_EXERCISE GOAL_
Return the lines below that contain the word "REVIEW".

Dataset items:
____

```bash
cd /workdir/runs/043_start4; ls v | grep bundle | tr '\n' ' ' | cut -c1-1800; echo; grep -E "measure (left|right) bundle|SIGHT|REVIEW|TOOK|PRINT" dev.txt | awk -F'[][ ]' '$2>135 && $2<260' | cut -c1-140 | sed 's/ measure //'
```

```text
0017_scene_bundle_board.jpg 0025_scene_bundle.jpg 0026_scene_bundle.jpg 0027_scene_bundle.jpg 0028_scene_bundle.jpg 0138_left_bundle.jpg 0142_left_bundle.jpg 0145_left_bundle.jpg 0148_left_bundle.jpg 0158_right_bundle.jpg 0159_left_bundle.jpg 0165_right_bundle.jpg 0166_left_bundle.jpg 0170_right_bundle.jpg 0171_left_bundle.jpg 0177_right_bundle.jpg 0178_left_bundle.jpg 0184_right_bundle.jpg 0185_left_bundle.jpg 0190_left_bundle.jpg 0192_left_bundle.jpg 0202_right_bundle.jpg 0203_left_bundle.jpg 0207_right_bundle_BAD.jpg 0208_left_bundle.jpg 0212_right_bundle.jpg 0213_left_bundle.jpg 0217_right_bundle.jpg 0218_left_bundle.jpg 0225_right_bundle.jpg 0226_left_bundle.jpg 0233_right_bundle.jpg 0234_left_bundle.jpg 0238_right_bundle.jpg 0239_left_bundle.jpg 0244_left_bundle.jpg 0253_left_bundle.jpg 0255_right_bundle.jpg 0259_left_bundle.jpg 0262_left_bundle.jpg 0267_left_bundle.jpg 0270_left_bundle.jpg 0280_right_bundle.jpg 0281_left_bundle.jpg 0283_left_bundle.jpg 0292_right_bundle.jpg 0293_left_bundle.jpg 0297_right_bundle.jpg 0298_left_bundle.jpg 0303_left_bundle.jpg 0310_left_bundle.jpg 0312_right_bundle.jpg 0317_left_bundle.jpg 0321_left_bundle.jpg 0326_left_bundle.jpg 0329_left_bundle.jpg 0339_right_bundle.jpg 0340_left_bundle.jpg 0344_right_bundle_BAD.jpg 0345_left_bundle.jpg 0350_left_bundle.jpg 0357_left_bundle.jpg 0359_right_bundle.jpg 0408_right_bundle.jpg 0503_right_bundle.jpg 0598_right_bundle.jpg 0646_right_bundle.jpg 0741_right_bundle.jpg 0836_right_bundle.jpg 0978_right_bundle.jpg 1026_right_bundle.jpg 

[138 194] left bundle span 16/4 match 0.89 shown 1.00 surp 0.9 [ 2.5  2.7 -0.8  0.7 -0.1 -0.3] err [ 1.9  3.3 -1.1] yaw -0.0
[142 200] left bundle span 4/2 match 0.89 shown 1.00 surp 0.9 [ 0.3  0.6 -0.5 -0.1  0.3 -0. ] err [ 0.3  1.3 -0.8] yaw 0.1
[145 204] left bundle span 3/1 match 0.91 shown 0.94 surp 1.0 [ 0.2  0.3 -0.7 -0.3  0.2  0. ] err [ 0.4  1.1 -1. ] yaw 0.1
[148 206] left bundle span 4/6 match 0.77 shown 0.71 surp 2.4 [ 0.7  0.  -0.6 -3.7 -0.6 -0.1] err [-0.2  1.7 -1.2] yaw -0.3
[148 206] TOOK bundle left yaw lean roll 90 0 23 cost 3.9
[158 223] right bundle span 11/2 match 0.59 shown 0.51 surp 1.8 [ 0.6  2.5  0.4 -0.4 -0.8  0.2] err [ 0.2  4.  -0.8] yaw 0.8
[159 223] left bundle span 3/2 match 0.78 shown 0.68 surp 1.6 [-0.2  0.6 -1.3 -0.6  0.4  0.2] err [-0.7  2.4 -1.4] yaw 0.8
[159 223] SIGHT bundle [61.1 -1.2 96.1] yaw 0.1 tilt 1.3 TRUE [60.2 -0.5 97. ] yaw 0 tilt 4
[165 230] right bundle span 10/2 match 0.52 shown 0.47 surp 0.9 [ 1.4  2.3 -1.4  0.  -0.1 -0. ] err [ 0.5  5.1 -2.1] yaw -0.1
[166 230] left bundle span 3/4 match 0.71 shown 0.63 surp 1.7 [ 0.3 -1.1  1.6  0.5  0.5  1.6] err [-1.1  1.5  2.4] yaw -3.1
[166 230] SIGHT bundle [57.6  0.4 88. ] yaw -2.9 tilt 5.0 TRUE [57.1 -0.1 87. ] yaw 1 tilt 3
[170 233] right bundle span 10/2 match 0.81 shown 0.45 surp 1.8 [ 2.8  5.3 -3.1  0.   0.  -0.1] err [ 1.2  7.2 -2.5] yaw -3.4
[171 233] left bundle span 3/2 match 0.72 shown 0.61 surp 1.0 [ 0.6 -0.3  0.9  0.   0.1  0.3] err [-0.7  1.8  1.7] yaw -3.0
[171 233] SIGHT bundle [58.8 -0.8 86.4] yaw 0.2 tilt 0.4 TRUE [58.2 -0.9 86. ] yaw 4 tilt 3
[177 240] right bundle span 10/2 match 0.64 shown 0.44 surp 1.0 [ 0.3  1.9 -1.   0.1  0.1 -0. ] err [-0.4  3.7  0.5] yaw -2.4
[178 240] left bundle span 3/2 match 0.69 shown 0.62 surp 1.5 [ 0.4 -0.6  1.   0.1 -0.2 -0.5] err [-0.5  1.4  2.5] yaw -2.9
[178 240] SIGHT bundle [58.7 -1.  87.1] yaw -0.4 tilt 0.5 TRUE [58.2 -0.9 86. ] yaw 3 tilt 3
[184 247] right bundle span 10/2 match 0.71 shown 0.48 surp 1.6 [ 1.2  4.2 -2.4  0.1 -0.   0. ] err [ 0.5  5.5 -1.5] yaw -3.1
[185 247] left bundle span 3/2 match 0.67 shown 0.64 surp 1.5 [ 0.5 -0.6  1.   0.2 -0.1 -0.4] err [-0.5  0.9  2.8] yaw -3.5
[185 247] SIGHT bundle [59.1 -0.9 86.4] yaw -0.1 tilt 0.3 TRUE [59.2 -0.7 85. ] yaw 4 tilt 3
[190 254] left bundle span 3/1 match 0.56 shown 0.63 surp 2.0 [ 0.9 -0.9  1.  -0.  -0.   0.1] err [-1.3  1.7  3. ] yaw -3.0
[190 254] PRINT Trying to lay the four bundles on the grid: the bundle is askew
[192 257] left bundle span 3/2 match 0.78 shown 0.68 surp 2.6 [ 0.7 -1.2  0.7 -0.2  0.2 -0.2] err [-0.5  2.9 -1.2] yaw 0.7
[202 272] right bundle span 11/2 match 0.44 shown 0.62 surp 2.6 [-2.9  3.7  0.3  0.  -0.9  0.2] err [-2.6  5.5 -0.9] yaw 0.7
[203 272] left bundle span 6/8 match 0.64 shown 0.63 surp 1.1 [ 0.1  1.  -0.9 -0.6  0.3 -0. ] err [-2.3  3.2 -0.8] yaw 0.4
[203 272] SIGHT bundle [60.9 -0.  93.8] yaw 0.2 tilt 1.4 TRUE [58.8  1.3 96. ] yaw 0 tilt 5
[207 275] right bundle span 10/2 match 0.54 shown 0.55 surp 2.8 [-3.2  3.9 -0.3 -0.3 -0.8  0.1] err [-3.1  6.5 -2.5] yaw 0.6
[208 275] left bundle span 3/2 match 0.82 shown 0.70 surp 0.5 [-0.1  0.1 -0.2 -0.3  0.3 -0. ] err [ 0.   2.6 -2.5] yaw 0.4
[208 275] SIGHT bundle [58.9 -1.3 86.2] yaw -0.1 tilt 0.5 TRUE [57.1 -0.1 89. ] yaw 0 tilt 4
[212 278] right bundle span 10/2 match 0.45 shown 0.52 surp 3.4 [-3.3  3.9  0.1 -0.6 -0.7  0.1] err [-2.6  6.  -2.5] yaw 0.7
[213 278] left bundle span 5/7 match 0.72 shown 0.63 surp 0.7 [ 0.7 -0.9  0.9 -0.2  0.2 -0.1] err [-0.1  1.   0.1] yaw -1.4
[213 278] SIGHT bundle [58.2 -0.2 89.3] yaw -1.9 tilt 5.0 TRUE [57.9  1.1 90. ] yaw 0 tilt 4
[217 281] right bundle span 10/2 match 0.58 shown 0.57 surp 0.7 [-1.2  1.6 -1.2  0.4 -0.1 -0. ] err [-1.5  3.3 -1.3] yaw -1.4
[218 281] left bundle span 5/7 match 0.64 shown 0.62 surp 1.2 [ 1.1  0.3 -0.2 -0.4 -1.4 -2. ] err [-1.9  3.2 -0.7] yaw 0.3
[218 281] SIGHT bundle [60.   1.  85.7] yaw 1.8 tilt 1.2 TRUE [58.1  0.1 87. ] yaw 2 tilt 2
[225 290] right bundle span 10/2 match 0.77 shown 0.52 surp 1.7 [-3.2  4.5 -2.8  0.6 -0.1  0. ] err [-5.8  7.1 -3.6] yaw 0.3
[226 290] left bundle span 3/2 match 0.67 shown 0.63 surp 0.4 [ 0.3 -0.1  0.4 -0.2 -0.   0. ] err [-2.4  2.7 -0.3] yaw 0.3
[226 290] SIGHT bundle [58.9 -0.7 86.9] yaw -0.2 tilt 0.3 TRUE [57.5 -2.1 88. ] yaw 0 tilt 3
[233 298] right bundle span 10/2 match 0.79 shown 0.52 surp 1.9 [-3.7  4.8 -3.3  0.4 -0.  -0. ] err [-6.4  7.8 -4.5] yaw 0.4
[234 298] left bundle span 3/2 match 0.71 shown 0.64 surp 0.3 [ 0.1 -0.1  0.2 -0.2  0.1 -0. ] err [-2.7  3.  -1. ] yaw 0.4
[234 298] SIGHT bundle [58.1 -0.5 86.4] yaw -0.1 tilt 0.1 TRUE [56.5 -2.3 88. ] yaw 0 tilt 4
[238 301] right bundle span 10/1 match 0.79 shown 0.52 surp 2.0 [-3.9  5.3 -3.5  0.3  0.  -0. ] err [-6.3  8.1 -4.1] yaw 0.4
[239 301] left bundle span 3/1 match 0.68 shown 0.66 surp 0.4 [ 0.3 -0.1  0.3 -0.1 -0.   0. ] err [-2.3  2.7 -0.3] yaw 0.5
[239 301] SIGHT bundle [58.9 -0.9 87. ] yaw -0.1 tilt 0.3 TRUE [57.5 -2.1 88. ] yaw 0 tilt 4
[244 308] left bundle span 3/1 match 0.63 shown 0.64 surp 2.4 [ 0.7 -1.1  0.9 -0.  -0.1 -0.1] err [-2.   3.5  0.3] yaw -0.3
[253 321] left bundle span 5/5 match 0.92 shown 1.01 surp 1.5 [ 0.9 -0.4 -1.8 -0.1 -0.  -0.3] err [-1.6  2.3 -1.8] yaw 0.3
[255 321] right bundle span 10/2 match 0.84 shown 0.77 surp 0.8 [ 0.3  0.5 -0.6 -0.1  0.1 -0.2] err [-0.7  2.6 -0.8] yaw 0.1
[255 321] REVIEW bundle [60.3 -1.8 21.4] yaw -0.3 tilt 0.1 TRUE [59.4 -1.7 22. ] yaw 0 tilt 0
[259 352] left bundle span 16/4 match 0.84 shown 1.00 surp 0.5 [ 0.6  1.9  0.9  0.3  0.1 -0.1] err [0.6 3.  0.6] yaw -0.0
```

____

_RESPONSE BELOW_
cd /workdir/runs/043_start4; ls v | grep bundle | tr '\n' ' ' | cut -c1-1800; echo; grep -E "measure (left|right) bundle|SIGHT|REVIEW|TOOK|PRINT" dev.txt | awk -F'[][ ]' '$2>135 && $2<260' | cut -c1-140 | sed 's/ measure //'
[255 321] REVIEW bundle [60.3 -1.8 21.4] yaw -0.3 tilt 0.1 TRUE [59.4 -1.7 22. ] yaw 0 tilt 0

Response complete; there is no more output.